The problem is I don't feel that same * whatever * it is that tells you you're in love. Is it just because we haven't seen each other very much since we broke up? Does it just require spending more time together? More talking?

 

Everytime I've seen him I've felt a lack of that * whatever *.

 

It makes me sad.

Posted

It's like the saying goes "Absence makes the heart grow fonder". If you guys have a solid grounding then this may ring true. But the fact is your simply just not that into him anymore. It happens a lot, especially around the magical 9 month mark (though really it can happen anytime). You made it to two years on and off, and now a part of you is saying do I really want to waste more of your time and his drama on him?

 

He's walked away from you 3 times in two years. He's played his cards only to keep reeling you in with another round of Poker and the chance to win big.
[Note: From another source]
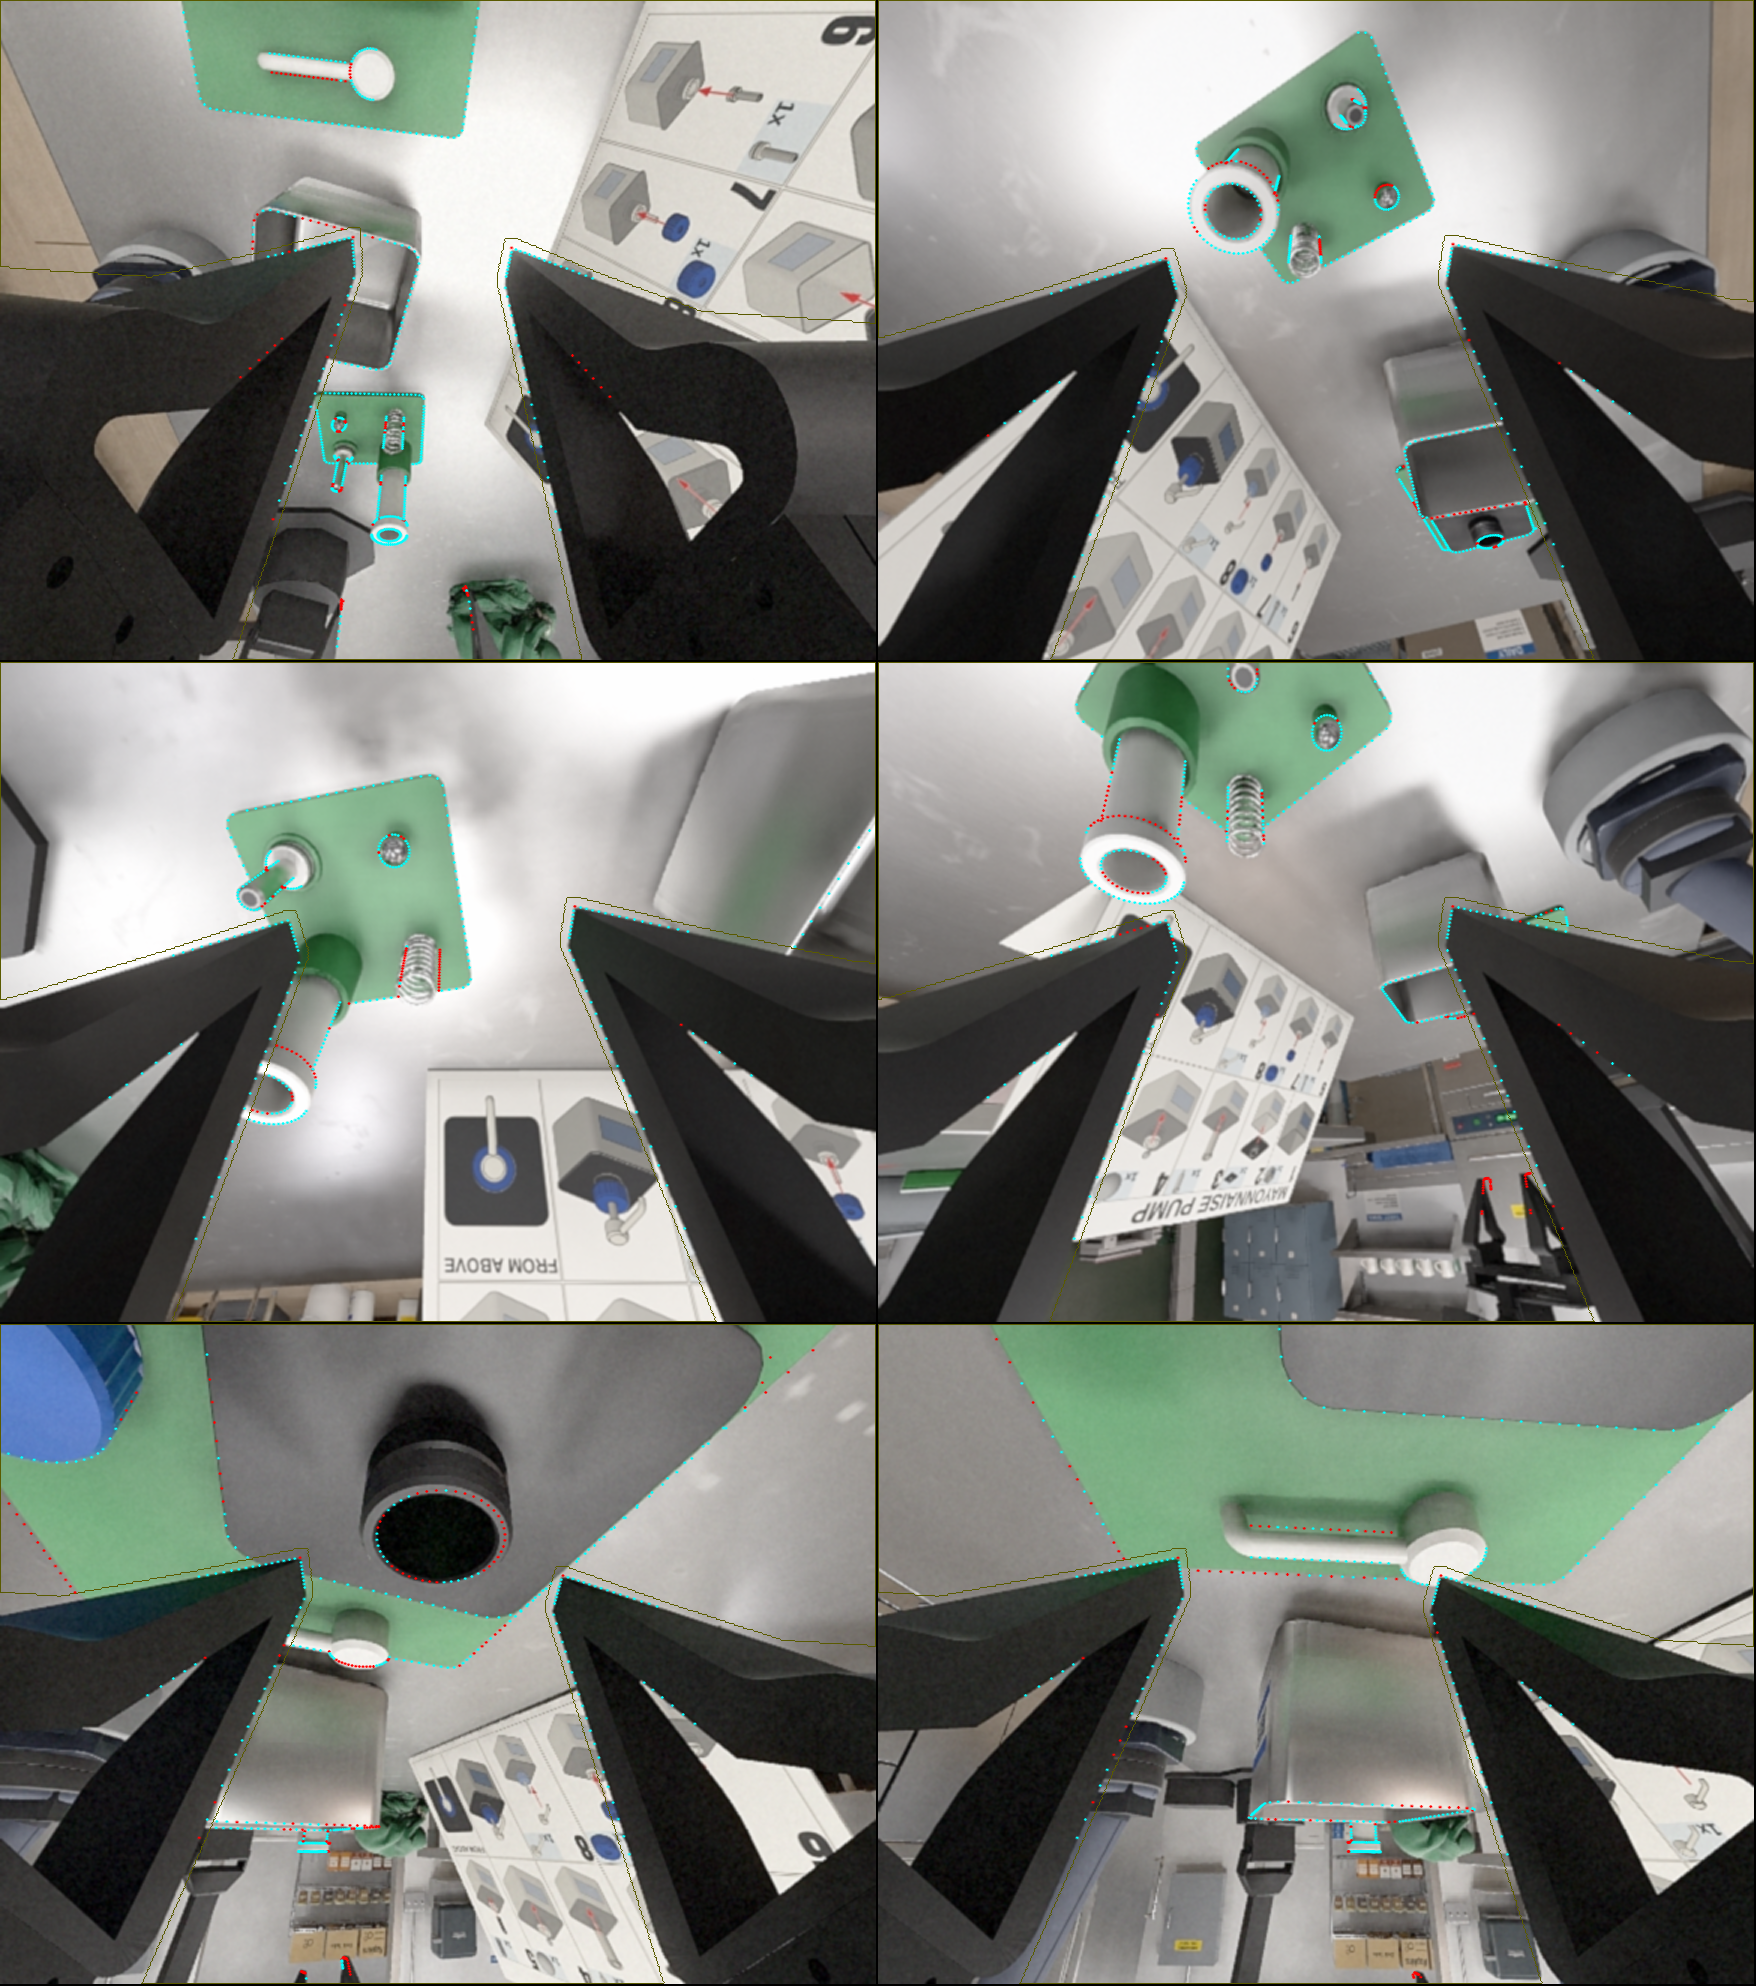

Isn't it about time you found someone that doesn't walk away at all?

Posted

What was his reasoning for breaking up with you three times in two years?

Posted
It's like the saying goes "Absence makes the heart grow fonder". If you guys have a solid grounding then this may ring true. But the fact is your simply just not that into him anymore. It happens a lot, especially around the magical 9 month mark (though really it can happen anytime). You made it to two years on and off, and now a part of you is saying do I really want to waste more of your time and his drama on him?

 

He's walked away from you 3 times in two years. He's played his cards only to keep reeling you in with another round of Poker and the chance to win big. Isn't it about time you found someone that doesn't walk away at all?

 

Hey Lemontang, what do u mean when you say if you guys have a solid grounding, then the say might be true? What do you mean by that?

Posted
Hey Lemontang, what do u mean when you say if you guys have a solid grounding, then the say might be true? What do you mean by that?

 

The best way to sum it up is that you both started the relationship off on a clean slate, no baggage or rebounds from other relationships. So you could both focus on each other and not have one deal with another persons drama coming into the relationship.

 

The fact that he's walked out on you 3 times already doesn't bode well, and your simply tired of his get out of jail free card he keeps pulling to get back with you. In other words your starting to see what or who he really is and realise he's just not for you.

 

If you need to take time out. Take it, explain it to him at the very least. You may even see another side of him because it was you that took the step. But the important thing is you do it for yourself and no one else, and in time you may want to revisit or simply move on.